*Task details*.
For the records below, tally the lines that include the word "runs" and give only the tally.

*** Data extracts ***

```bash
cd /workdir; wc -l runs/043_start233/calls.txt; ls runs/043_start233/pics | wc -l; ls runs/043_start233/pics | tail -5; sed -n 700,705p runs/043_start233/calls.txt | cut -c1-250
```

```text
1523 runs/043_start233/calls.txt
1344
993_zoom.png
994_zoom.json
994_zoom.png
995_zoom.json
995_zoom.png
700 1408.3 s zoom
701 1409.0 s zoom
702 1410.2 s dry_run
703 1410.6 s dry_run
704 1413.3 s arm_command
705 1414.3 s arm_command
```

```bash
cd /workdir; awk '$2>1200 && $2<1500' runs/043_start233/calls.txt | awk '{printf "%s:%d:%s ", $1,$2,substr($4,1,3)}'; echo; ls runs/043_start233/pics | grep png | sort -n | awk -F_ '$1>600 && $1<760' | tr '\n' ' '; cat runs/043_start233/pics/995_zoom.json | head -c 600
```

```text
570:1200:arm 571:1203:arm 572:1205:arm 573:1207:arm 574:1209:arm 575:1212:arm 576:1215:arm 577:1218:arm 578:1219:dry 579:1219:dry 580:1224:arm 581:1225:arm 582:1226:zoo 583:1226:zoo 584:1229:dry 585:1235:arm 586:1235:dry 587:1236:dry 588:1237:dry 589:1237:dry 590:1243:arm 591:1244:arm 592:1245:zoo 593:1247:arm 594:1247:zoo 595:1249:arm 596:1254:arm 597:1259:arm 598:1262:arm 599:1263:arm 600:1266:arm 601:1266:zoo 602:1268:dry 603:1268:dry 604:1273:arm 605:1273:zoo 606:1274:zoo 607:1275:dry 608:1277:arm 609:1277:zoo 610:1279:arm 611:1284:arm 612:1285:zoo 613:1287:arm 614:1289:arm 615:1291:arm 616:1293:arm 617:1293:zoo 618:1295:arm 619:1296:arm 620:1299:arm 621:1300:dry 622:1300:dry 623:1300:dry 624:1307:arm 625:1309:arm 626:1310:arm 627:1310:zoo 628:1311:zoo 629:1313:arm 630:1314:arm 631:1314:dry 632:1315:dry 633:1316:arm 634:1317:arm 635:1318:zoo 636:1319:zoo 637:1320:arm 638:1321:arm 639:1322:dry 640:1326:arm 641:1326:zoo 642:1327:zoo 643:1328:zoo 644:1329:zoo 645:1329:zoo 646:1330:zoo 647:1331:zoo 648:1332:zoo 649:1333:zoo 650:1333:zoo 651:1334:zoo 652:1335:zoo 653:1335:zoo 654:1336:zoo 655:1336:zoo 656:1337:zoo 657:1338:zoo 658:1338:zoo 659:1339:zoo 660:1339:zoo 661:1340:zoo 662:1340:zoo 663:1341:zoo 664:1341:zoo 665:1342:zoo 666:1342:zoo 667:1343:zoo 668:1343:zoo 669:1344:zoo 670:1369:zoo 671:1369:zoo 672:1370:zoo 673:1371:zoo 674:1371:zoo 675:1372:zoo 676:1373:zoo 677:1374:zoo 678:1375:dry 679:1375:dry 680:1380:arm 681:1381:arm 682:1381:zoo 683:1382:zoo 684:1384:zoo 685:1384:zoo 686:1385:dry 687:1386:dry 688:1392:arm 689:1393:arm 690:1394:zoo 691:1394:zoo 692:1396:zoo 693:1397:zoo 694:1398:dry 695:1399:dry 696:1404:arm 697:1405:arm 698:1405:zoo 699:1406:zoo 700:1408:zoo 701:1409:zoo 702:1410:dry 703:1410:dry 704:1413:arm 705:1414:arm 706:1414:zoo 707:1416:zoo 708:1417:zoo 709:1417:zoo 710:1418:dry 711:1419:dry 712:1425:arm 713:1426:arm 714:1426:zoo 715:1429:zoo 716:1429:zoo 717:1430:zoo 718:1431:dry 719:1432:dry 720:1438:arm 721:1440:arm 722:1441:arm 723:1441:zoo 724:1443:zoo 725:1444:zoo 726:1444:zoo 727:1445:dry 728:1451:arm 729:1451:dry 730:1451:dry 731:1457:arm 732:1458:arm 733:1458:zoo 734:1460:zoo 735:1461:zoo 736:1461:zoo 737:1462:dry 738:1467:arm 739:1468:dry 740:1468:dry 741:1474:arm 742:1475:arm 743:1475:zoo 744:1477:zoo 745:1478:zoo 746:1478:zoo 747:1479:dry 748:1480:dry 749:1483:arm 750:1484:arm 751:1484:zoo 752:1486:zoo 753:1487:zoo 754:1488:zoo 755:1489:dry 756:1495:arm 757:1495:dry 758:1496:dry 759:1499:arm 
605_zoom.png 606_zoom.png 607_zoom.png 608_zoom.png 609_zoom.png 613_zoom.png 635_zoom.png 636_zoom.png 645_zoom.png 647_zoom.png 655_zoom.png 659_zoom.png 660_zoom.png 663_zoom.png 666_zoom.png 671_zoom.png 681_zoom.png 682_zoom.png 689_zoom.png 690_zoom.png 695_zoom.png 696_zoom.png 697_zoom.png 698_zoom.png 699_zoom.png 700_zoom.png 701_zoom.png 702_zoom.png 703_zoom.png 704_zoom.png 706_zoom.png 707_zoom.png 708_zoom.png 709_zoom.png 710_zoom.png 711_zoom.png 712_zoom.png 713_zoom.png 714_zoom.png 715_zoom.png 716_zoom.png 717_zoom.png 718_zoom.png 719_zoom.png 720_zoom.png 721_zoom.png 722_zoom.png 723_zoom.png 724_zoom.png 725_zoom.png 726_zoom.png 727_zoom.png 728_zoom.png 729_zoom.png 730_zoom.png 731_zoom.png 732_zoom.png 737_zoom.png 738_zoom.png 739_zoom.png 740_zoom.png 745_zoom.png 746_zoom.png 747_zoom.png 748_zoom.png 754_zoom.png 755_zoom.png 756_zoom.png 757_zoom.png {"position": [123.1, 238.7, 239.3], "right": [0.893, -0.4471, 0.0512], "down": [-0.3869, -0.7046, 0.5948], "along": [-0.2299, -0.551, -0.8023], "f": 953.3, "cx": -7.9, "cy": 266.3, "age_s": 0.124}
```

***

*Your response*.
3